Thursday, December 3, 2009

Always Divide by 300 million, 113 million, or 3.5 million

Your out-of-touch Congress always wants to make sure *you* are not in touch with reality, especially when they propose big spending packages. They propose these huge measures such as the stimulus plan and health care reform and they seemingly never bring it down to the individual or family level so you can really understand the impact. To help make things real, you should divide the total cost of a measure by:

300 million - to know the average cost for every man, woman and child in the country.
113 million - to know the average cost per household
3.5 million - to know the cost, on average per household, for measures that are to be paid for by those earning $250,00 or more ($125,000 for single-income).

Here are some of the estimated costs for measures passed or proposed within the past year:

TARP $388,000,000,000
Stimulus $787,000,000,000
Health Care Reform $848,000,000,000

TARP costs approximately $1200 per individual, $3400 per household, and since households earning more than $250,000 pay approximately 47 per cent of all personal income taxes, "rich" households will pay on average about $52,000 each. It remains to be seen what TARP funds will be repaid by the beneficiaries.

Obviously the numbers are bigger for the stimulus package but you can do the math on that one.

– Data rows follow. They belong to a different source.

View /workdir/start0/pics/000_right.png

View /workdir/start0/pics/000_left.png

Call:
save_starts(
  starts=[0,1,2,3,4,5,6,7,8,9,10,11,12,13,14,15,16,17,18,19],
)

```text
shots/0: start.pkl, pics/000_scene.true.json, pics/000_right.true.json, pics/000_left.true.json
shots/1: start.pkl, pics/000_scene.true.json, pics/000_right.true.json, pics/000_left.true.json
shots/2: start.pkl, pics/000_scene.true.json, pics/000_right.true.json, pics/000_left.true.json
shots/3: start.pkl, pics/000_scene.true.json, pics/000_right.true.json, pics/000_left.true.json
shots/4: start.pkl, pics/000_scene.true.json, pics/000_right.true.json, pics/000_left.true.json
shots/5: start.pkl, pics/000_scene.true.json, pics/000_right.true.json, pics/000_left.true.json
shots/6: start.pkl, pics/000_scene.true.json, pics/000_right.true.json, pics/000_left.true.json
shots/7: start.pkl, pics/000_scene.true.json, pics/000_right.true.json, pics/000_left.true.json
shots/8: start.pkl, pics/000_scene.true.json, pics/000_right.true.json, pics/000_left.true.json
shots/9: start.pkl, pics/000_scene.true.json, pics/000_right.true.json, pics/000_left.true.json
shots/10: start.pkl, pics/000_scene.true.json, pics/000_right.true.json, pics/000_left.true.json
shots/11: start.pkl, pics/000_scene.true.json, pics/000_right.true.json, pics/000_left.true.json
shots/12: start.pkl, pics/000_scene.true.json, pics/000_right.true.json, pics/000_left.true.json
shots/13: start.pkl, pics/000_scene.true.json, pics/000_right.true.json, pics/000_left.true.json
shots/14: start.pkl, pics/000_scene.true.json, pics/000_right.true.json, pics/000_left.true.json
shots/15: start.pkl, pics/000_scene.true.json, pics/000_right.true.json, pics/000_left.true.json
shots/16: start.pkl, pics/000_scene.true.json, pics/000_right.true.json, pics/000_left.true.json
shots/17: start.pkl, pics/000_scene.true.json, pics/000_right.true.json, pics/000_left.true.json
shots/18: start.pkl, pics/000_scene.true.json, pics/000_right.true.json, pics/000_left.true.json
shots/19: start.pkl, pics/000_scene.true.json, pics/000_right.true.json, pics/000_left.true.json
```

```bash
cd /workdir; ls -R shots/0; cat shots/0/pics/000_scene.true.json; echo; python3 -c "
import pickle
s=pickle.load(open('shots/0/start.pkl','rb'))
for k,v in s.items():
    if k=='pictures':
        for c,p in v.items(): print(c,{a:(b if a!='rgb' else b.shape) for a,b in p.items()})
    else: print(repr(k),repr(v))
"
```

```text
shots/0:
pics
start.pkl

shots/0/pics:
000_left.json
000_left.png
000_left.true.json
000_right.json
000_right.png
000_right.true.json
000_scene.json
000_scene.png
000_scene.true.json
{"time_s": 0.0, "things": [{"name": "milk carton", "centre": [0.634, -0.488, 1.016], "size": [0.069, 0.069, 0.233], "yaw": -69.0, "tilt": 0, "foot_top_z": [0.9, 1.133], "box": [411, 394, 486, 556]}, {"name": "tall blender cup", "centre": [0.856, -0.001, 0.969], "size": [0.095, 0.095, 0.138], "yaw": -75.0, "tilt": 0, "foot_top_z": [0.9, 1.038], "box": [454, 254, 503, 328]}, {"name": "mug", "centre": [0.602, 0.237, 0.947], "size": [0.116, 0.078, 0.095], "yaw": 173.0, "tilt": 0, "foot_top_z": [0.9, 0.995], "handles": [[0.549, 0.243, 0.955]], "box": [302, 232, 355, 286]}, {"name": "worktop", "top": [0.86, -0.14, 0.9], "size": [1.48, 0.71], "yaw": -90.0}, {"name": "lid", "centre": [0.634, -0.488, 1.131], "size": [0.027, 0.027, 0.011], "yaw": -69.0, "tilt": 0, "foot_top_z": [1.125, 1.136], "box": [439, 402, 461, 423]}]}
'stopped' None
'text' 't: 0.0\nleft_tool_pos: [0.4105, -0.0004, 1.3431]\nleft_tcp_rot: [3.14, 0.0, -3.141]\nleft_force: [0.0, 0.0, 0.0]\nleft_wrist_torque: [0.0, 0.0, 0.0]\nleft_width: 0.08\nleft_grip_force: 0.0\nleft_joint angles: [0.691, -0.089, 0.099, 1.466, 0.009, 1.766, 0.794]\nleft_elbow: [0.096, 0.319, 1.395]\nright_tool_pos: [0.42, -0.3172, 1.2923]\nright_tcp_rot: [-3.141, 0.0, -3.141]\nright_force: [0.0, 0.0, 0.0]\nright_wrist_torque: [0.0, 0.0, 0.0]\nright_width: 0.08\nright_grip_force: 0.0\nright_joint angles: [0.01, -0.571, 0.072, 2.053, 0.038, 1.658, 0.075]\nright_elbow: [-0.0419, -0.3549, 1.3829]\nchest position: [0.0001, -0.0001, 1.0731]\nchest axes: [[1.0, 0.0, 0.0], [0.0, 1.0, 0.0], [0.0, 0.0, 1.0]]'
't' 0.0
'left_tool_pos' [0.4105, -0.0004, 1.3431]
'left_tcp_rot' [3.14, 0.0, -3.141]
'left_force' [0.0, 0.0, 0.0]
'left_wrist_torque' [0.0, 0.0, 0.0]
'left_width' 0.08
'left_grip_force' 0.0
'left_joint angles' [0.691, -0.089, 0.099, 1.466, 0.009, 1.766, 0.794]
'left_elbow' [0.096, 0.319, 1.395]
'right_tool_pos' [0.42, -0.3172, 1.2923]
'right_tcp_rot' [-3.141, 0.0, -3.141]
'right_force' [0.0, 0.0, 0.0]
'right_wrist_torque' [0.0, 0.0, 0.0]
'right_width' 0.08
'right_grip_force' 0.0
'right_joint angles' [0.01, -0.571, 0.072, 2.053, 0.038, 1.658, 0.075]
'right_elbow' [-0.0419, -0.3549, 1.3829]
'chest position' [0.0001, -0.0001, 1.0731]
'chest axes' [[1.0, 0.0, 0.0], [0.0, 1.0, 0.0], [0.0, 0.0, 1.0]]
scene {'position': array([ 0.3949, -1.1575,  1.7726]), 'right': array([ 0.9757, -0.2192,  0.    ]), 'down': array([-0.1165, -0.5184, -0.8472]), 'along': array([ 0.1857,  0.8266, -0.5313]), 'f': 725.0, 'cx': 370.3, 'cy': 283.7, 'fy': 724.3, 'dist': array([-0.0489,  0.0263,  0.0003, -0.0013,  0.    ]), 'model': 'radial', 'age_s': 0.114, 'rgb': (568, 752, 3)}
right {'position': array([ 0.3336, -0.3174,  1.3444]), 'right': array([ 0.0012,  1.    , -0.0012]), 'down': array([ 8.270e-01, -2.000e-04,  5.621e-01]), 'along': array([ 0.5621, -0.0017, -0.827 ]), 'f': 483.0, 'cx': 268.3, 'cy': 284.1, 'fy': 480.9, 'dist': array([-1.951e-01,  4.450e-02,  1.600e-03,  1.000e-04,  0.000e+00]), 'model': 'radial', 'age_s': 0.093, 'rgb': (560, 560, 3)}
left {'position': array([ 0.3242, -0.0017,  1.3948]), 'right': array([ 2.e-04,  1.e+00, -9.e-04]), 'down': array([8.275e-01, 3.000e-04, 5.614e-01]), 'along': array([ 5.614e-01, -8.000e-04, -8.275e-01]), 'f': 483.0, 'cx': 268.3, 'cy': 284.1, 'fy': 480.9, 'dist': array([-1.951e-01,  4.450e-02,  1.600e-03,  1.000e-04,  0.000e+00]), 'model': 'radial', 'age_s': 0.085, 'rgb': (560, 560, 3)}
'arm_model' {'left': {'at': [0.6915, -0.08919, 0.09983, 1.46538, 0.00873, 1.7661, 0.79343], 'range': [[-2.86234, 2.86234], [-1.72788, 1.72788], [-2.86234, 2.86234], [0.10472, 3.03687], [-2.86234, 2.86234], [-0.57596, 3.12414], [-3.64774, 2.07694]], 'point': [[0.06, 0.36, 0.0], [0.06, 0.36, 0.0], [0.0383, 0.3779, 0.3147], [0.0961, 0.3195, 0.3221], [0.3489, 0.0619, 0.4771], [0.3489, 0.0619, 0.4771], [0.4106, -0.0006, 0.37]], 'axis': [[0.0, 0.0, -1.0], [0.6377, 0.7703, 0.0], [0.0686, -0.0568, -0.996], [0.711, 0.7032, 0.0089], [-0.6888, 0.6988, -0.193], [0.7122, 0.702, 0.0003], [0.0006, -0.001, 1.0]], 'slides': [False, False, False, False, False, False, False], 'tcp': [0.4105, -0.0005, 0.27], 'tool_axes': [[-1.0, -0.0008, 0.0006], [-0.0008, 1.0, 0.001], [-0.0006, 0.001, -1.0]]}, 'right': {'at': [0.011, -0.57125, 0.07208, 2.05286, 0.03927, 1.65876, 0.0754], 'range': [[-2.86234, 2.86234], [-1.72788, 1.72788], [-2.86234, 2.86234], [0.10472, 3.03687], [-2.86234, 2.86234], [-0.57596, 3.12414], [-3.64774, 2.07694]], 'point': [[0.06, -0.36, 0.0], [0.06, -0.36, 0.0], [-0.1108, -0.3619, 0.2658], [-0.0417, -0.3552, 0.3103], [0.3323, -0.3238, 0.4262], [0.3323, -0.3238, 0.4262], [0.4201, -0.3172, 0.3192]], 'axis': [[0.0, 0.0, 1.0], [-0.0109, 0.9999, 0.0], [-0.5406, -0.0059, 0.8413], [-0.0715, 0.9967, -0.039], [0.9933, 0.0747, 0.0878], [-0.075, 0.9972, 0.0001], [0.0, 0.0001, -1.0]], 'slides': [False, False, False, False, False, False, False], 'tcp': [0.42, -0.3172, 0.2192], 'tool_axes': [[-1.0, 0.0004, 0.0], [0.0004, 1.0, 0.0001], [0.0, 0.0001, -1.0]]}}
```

Let's take a look at health care reform, which is supposed to be paid for by the "rich" households. Dividing by 3.5 million "rich" households gives an average per-household cost of about $240,000 - pretty staggering even if the cost is spread over 10 years.

Now, if you add up all the "biggies" including Cap & Trade, which is estimated to cost $1600 per household, the totals come out something like this:

Per Individual: $6,600
Per Household: $19,500
Per "Rich" Household: $400,000

We better start saving now so we will have the money to pay this off. Oh wait, if we don't spend anything how is the economy going to recover ? Oh, and did you want to save for a down payment on a house too ? Sorry, you'll have to wait about 10 years.

As an additional note, let's look at the estimated cost of the Afghanistan "surge" - $54,000,000,000 per year.

Per individual: $170 per year
Per household: $470 per year
Per "rich" household: $7200 per year

Given that failure to get a decisive win in Afghanistan could seriously hamper any of the future grandiose domestic plans, this should give some perspective to the numbers. My view is that trying to win a war in such a complicated situation as Afghanistan is grandiose enough without trying to do everything else at the same time. Trying to relieve two decades of pent-up political frustrations all in two years (before elections close the door again) is not the thing to do when our country is fighting a complicated war.